The Exposition Format
Writeup your answers to the above questions in the style of an empirical report. Chapter 19 of Wooldridge, about how to proceed with an empirical project, will help you with this. You should limit your report to 8 pages,
excluding the cover sheet, the .do file, and the .log file. Your report should be made up of the following sections:
Introduction
Data
Conceptual Model
Econometric Model
Empirical Results
Comparisons with the Replicated Paper
Conclusions
References
Further Notes
• In preparing your Project, you may find it useful to draw on material covered in lectures up to the end of Week 7. However, you are encouraged to start working on the Project as early as possible in the term. You should work on your own answers and writeup your own Stata .do file and report, but you are encouraged to talk with other
students about the Project. What you submit for the Project should be your own independent work and no one else’s.

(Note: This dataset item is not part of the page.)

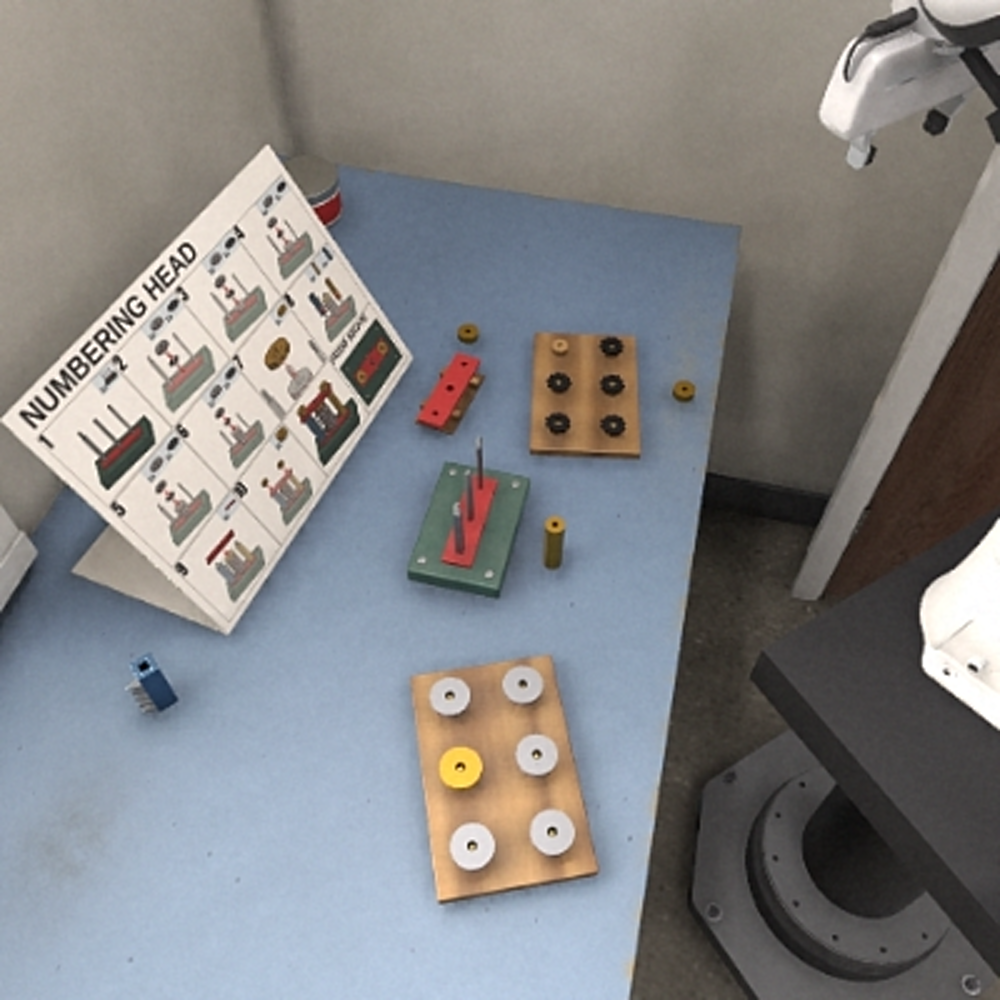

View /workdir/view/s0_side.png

• The data required for the Project is provided in two Stata files: county_data.dta and poldep_data.dta. You may
use the Stata do-file “replication.do” as a template to carryout the required computations using these data. The log file produced from running replication.do is also provided (“project.log”). You are not expected to understand all of the Stata commands used in the replication.do file. However, you will find many elements from this .do-file
useful in building your own .do-file to perform your analysis. You may reference the replication.do file to assist
you with constructing variables, but you may not copy and paste code and submit it as your own (e.g., you must
create your own variable names and use different code to include year fixed effects, for example). You ARE
permitted to use the same estimation commands (e.g., reghdfe and ivreghdfe) to conduct your analysis. Please do NOT submit portions of the replication.do file (edited or otherwise) that you do not require in order to perform the empirical work for the Project.
• Parts (a)-(f) guide you through the steps to betaken, some of which require running Stata commands. You should construct your .do-file to carry out the computations required to complete these steps, and then write your answers to all of Parts (a) through (f) in the style of a report, as described above.
• Students who wish to be able to run the entire replication.do program on their Stata installations, which is not
required for completion of the Project, may find that running the following set of Stata commands just once at the start is needed – these commands install various packages that are drawn upon in the advanced commands
contained in replication.do:
ssc install reghdfe
ssc install ftools
ssc install ivreghdfe
ssc install ivreg2, replace
ssc install ranktest, replace
• You will submit the following items in this order, compiled into a single Word or PDF document, with a Cover Sheet (available on our Moodle) as the first page of the compilation:
Your .do file;
Your .log file;
Your project report.
Do not worry about fancy formatting. Simply paste your .do file and .log file output into a format suitable for appending to the front of your project report, directly after your Cover Sheet.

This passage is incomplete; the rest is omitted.